The Canadian Department of Fisheries and Oceans also promotes the myth that the sealer is a hard-working courageous man just trying to support his family by participating in a dangerous occupation in harsh conditions.
Yet the truth is, that there is nothing courageous about walking around in a nursery bashing baby seals in the head. The amount of money each sealer makes is relatively small - on average only $800 and the costs to many of them will be significantly more this year due to losses of vessels and equipment.
And when these "brave hardy men" fall to the fury of the elements, they are quick to go running for help to the Coast Guard with pleas for ice-breaking assistance and help in finding seals to kill. Now many of them are scurrying home to Newfoundland and the Magdalen Islands with few seals and tales of woe.
The true heroes out here on these remote ice floes are the young seals who valiantly attempt to escape their killers and whose cries echo mournfully across the blood stained ice. The crew of the Farley Mowat have seen so many of them try to defend themselves from the cruel hak-a-pik and attempt to cling to life as their skin is ripped from their convulsing bodies.
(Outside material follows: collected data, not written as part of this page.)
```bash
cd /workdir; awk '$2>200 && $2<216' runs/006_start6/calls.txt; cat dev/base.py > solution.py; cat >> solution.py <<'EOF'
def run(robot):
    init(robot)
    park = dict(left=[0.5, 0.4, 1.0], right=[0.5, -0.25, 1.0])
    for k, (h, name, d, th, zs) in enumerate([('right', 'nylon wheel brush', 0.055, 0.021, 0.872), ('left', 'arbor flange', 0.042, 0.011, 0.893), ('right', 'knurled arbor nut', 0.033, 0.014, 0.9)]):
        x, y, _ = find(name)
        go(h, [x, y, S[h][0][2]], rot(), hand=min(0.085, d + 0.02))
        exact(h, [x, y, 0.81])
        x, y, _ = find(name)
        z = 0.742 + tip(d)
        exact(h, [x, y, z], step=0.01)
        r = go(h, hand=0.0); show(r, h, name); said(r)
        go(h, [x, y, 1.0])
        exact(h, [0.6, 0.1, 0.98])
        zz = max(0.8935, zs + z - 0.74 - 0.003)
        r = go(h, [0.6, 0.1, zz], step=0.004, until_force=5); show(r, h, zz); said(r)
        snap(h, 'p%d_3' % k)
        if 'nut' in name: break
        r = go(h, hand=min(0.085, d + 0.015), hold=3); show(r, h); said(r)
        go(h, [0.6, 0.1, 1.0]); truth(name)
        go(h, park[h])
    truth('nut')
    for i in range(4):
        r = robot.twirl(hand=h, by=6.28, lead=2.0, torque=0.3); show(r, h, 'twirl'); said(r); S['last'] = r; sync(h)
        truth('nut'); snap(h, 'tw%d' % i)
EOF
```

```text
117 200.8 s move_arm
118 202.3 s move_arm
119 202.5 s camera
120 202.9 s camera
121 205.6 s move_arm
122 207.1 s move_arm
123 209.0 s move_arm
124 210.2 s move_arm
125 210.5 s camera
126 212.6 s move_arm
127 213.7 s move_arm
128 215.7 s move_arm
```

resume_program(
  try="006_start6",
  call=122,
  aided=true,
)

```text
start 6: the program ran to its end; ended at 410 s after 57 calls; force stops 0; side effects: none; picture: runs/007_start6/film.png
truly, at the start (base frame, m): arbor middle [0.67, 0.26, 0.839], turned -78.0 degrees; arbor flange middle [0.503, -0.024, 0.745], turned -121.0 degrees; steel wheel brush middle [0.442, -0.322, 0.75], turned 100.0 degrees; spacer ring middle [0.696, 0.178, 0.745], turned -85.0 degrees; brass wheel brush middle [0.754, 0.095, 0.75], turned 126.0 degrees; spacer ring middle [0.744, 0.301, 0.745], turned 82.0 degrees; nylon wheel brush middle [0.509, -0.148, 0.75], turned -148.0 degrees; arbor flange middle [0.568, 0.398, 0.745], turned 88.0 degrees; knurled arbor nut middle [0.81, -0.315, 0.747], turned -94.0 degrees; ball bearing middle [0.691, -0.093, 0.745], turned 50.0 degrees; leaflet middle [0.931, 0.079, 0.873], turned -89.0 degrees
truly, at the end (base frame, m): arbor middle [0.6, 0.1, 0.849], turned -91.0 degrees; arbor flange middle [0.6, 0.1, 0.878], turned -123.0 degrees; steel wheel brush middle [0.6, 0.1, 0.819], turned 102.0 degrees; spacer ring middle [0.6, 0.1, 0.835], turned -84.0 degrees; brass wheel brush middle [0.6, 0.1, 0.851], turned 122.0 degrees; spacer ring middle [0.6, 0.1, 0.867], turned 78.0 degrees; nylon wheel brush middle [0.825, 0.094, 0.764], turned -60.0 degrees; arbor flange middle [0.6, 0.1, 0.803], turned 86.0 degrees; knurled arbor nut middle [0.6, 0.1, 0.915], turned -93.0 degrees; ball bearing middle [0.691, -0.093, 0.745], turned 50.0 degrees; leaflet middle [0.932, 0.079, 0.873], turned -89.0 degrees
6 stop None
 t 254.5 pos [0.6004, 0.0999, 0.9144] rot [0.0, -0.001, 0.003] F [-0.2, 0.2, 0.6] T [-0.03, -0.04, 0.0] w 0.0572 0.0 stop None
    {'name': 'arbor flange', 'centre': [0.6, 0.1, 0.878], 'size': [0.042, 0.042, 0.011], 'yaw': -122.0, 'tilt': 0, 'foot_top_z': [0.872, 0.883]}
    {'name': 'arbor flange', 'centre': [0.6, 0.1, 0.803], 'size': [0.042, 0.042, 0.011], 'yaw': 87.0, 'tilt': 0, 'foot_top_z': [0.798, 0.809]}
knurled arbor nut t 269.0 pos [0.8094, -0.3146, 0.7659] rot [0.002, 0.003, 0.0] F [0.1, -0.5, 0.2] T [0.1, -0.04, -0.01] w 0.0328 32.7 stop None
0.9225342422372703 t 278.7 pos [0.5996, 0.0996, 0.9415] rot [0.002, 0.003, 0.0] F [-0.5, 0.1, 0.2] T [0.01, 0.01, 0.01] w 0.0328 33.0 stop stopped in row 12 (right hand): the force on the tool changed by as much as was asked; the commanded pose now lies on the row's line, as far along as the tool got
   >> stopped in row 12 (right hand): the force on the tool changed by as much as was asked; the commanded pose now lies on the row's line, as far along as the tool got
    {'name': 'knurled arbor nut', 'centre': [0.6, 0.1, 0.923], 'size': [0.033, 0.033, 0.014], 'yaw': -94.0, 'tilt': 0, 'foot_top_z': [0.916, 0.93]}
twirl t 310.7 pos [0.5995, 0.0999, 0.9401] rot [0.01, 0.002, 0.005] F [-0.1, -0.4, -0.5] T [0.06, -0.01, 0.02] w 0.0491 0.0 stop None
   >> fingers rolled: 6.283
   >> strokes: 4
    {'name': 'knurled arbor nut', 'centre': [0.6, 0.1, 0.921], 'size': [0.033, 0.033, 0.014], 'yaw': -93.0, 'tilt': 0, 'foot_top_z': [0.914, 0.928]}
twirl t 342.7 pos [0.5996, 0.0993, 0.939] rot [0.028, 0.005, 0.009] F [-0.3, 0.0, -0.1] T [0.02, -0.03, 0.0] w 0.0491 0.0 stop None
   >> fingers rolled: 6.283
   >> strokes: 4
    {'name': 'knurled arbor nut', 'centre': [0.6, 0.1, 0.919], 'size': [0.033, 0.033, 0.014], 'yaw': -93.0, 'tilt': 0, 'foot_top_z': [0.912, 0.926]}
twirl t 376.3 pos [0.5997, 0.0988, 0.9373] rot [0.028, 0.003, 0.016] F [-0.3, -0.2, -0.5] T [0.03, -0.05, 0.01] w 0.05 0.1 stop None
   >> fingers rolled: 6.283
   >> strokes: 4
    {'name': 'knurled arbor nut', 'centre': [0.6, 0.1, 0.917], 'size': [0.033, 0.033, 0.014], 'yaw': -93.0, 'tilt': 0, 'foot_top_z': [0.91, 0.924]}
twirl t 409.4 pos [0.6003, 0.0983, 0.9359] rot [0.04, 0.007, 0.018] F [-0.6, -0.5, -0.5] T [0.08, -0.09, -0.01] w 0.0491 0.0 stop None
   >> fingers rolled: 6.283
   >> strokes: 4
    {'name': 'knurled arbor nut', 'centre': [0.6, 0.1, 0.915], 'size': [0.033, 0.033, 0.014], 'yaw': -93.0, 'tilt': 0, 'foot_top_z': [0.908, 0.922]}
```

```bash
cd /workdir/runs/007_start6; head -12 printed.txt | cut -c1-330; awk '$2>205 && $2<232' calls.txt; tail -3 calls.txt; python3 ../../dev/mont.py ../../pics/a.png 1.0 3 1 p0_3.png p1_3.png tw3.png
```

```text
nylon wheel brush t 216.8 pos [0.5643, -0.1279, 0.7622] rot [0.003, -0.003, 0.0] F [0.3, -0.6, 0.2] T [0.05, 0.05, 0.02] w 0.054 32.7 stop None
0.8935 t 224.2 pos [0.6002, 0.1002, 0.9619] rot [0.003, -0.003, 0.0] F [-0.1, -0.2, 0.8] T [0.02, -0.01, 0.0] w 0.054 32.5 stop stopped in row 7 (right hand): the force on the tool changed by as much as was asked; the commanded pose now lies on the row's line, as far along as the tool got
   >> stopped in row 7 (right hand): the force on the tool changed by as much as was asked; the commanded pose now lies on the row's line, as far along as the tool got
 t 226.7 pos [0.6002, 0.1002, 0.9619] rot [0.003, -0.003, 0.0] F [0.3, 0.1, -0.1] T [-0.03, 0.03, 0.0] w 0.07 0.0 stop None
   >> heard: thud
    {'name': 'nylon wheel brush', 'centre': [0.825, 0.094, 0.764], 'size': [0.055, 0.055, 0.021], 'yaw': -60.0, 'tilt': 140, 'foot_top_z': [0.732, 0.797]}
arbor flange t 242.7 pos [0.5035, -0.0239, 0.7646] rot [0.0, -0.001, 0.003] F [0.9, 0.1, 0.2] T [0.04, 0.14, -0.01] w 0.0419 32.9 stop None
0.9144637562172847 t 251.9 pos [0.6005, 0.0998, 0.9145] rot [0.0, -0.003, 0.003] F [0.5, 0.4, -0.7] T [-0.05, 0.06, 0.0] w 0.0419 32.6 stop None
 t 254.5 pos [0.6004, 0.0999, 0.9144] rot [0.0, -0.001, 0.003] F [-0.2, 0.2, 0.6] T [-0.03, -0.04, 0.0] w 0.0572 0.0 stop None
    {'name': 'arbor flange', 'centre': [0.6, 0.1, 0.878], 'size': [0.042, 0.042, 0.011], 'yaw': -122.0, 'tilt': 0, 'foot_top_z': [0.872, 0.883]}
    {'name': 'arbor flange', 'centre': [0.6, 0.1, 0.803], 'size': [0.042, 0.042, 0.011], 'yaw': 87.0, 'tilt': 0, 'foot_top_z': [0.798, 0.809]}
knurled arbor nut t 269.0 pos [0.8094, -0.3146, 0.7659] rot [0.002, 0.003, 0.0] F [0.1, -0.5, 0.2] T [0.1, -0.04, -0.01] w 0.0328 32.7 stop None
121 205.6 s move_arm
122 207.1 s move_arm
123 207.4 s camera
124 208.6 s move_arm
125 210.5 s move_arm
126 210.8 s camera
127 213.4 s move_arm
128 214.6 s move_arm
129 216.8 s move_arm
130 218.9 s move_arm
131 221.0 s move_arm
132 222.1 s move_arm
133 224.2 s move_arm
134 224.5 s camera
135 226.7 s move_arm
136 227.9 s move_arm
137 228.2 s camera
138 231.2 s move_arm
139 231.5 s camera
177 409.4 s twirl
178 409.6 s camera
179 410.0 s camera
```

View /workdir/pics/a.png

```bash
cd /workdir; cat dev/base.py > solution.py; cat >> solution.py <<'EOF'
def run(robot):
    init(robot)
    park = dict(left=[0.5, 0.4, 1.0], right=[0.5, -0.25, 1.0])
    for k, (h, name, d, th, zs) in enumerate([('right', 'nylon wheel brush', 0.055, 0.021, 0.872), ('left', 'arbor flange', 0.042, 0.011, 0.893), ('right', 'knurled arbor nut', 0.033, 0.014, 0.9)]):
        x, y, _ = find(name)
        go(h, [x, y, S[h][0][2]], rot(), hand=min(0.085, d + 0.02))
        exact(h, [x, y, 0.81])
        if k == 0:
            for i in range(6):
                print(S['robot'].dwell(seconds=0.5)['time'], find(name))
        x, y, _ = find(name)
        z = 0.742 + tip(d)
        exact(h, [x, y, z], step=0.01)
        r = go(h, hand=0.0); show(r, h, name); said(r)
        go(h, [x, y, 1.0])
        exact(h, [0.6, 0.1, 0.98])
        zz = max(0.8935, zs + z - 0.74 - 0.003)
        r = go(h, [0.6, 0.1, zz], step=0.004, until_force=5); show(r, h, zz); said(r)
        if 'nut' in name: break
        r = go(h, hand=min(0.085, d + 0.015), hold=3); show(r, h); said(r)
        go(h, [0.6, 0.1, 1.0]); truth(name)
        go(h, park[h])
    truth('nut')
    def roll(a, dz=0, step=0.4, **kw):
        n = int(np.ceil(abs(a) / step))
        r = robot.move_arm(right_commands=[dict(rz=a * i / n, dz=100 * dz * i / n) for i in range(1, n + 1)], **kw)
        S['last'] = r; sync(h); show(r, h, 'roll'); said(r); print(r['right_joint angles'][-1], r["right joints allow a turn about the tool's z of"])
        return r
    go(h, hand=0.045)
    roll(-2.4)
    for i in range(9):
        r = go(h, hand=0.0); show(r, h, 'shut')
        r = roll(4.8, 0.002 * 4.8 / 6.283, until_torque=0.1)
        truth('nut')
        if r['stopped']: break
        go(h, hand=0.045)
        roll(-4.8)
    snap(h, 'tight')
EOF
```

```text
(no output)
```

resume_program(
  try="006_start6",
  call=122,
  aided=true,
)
And above them, knife in hand, cigarette dangling from cruel lips, an ignorant, uneducated, inbred, sadistic brute sneers, and slices the young body from throat to groin exposing the beating heart that still throbs with life and futile hope.
This is mankind at his most extreme savagery and there is little that is noble or inspiring in such an image.
For out here on the frigid harsh expanse of drifting ice, mankind wallows in the terrible darkness of his own cruelty and contempt for life.
When these men go to church in the next few days, they will confess their sins and be absolved, but the stain, the stench, and the vicious evil of their actions out here on the ice will forever be etched into the book of humanity in yet another testament to our dark and base nature.
Will we ever escape from this hell that envelops our soul? A first step in such a direction would be the abolishment of this obscenity, this horrific slaughter and destruction of innocence, this ecological insanity and national curse called the Canadian seal hunt.